Après un examen approfondi du dossier de Thierry Solère, par ailleurs conseiller régional d’Île-de-France (président du groupe Les Républicains) et lieutenant de Bruno Le Maire, la CIF a rendu un avis favorable cet été.

Assistant parlementaire à ses débuts, ce « consultant en stratégie » (exerçant en libéral) a travaillé jusqu’en 2012 comme lobbyiste (ou « directeur des affaires publiques » plus pudiquement) d’une société de collecte et recyclage de pneus baptisée Aliapur, où son épouse a également occupé des fonctions d’attachée de presse. Après un passage chez Deloitte (cabinet d’audit), Thierry Solère a rejoint en octobre 2014 l’entreprise Chimirec (de traitement de déchets industriels), cumulant désormais son mandat parlementaireavec un poste de « conseiller pour la stratégie France et international » qui lui rapporte 12 000 euros par mois. D’après nos informations, la plainte de Bercy viserait plutôt des faits remontant à plusieurs années.

Sollicité à plusieurs reprises par Mediapart, Thierry Solère n’a pas répondu à nos questions, ni sur la plainte elle-même, ni sur ses activités passées ou celles de sa femme, qui a créé une société de conseil en 2003, baptisée Lerins communication. Alors qu’un rendez-vous avait été calé au cabinet de son avocat, le député n'est jamais venu.

Étrangement, il a été avisé dès le mois de juin dernier d’une enquête de Mediapart à son sujet, juste après que nous nous sommes présentés à la préfecture des Hauts-de-Seine pour consulter sa déclaration de patrimoine – la loi ne prévoit pourtant pas que les parlementaires soient informés dès qu’un citoyen demande communication de leurs déclarations.



Évidemment, cette plainte risque d’ébranler le rôle clef que joue Thierry Solère dans la supervision de la primaire, dont il préside la commission d’organisation depuis 2015 à la demande de Nicolas Sarkozy. C’est également une mauvaise nouvelle pour son « poulain » Bruno Le Maire, candidat à l’investiture des Républicains qui a fait de l’éthique l’un de ses axes de campagne.

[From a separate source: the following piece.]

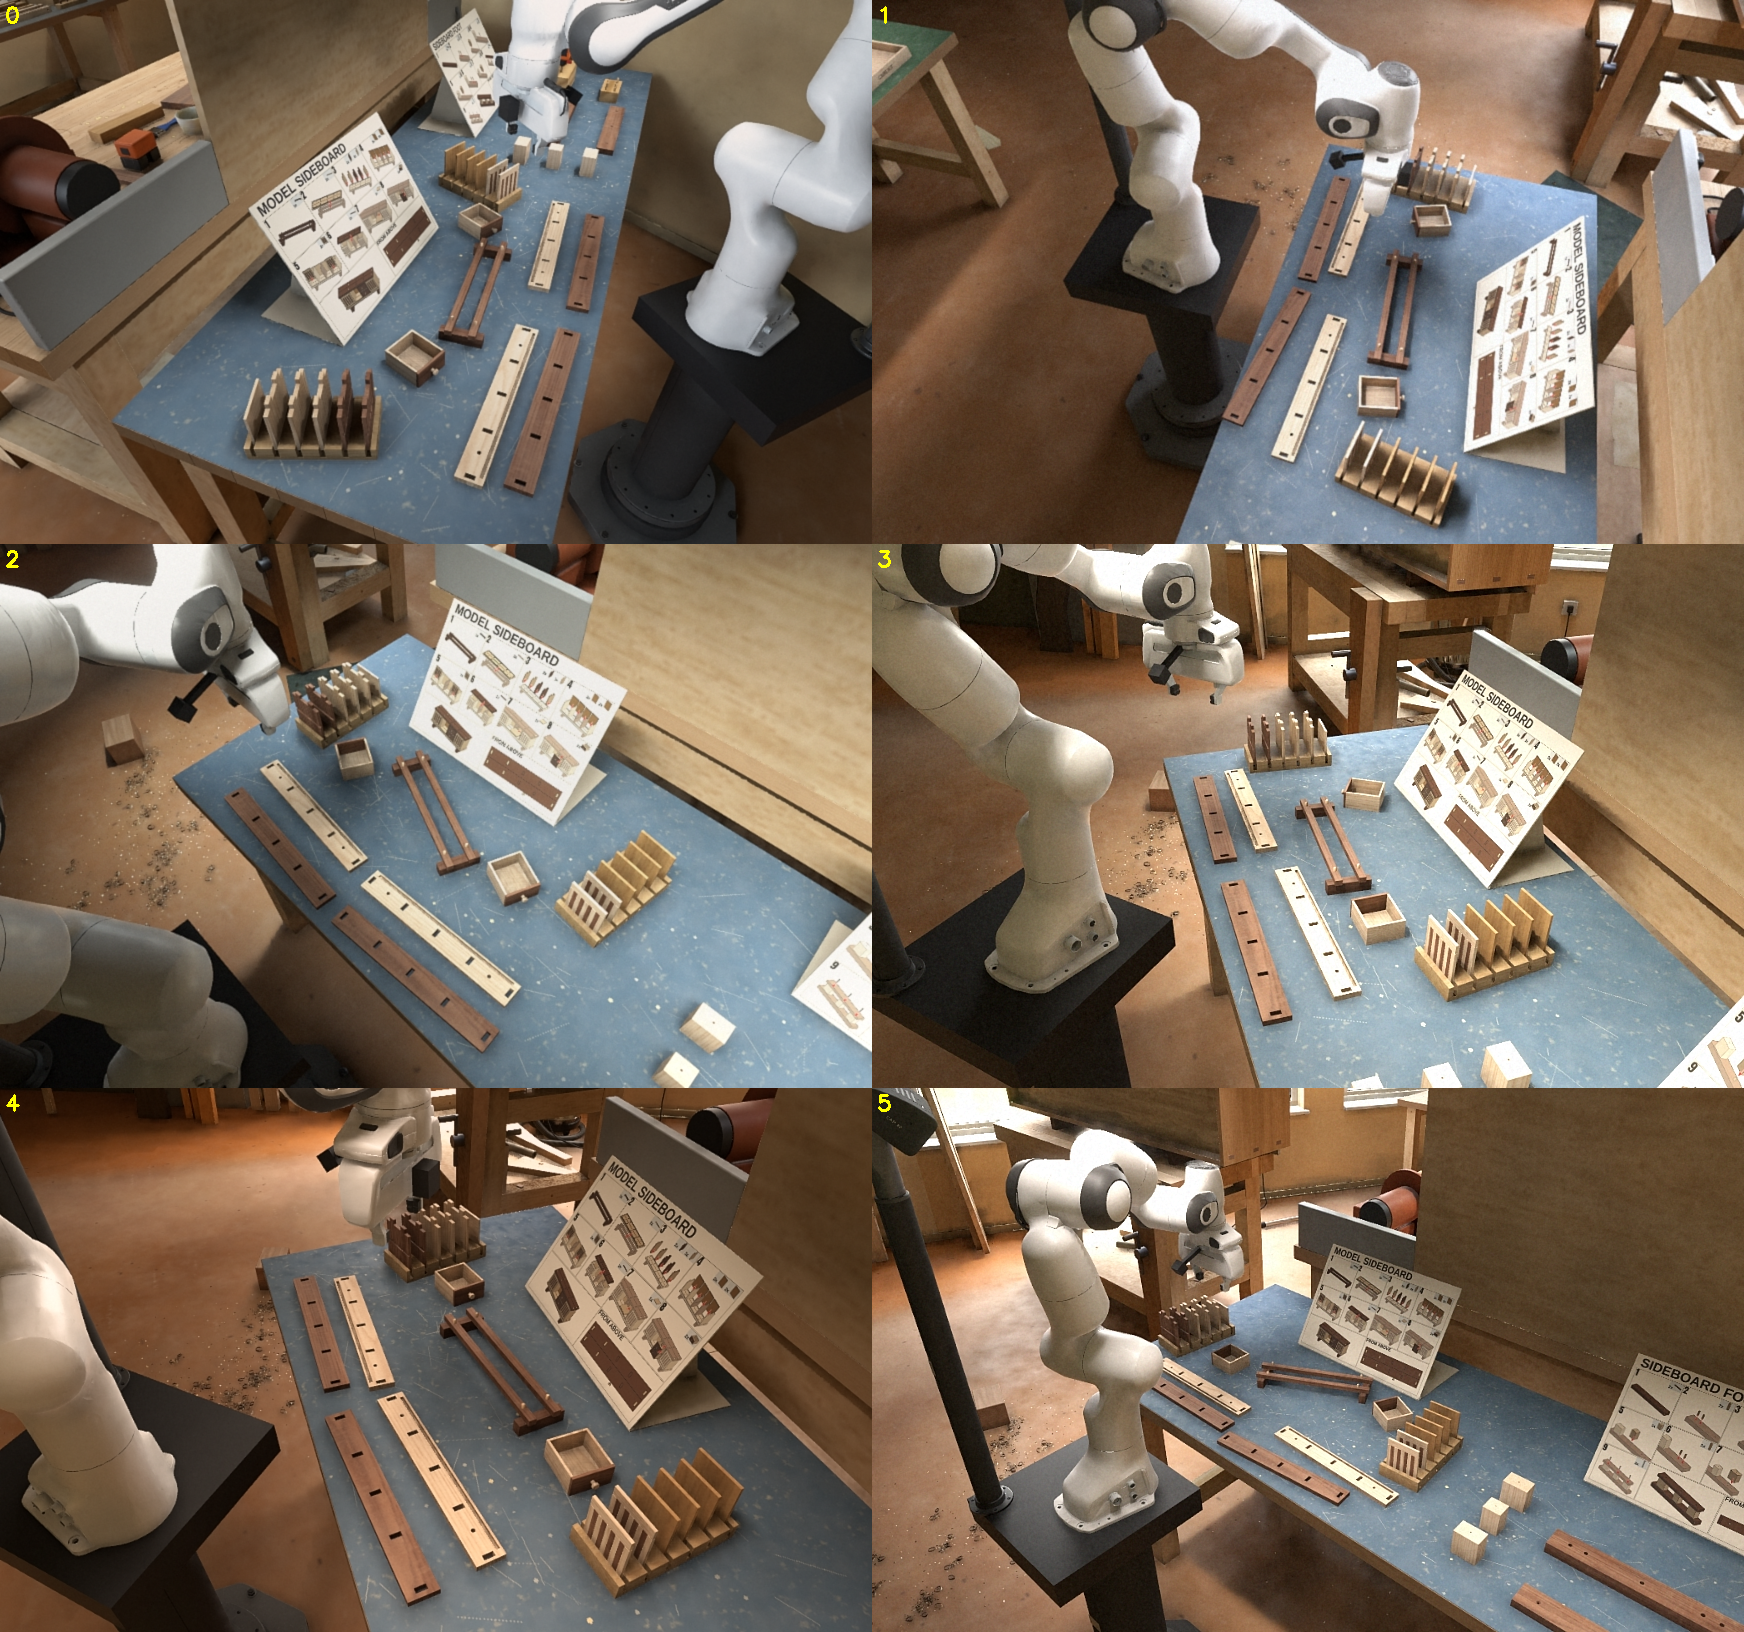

Pour mémoire, la grande majorité des contribuables (personnes physiques ou sociétés) rattrapés par le fisc échappent à toute poursuite au pénal. Seuls mille dossiers environ atterrissent chaque année sur les bureaux de la CIF, saisie des suspicions de fraude les plus manifestes, et qui rend un avis favorable dans plus de 85 % des cas. « Quand on a autorisé une poursuite pénale, il y a ensuite 5 à 10 % de relaxe », soulignait la présidente de la commission en juillet 2015, lors d’une audition. Sollicité par Mediapart, le secrétaire d'État chargé du budget, susceptible d'apporter des précisions sur le dossier du député, n'a pas répondu à nos questions.

Normalement, les dossiers transmis à la CIF concernent des contribuables (individus ou sociétés) susceptibles de s’être soustraits « frauduleusement » à l’établissement ou au paiement des impôts. Que comprendre par là ? « L'omission volontaire de déclaration dans les délais prescrits, la dissimulation volontaire de sommes sujettes à l'impôt, l'organisation d'insolvabilité, la mise en place de manœuvres mettant obstacle au recouvrement de l'impôt ou toute autre manœuvre frauduleuse », rappelait la CIF dans son dernier rapport d’activités.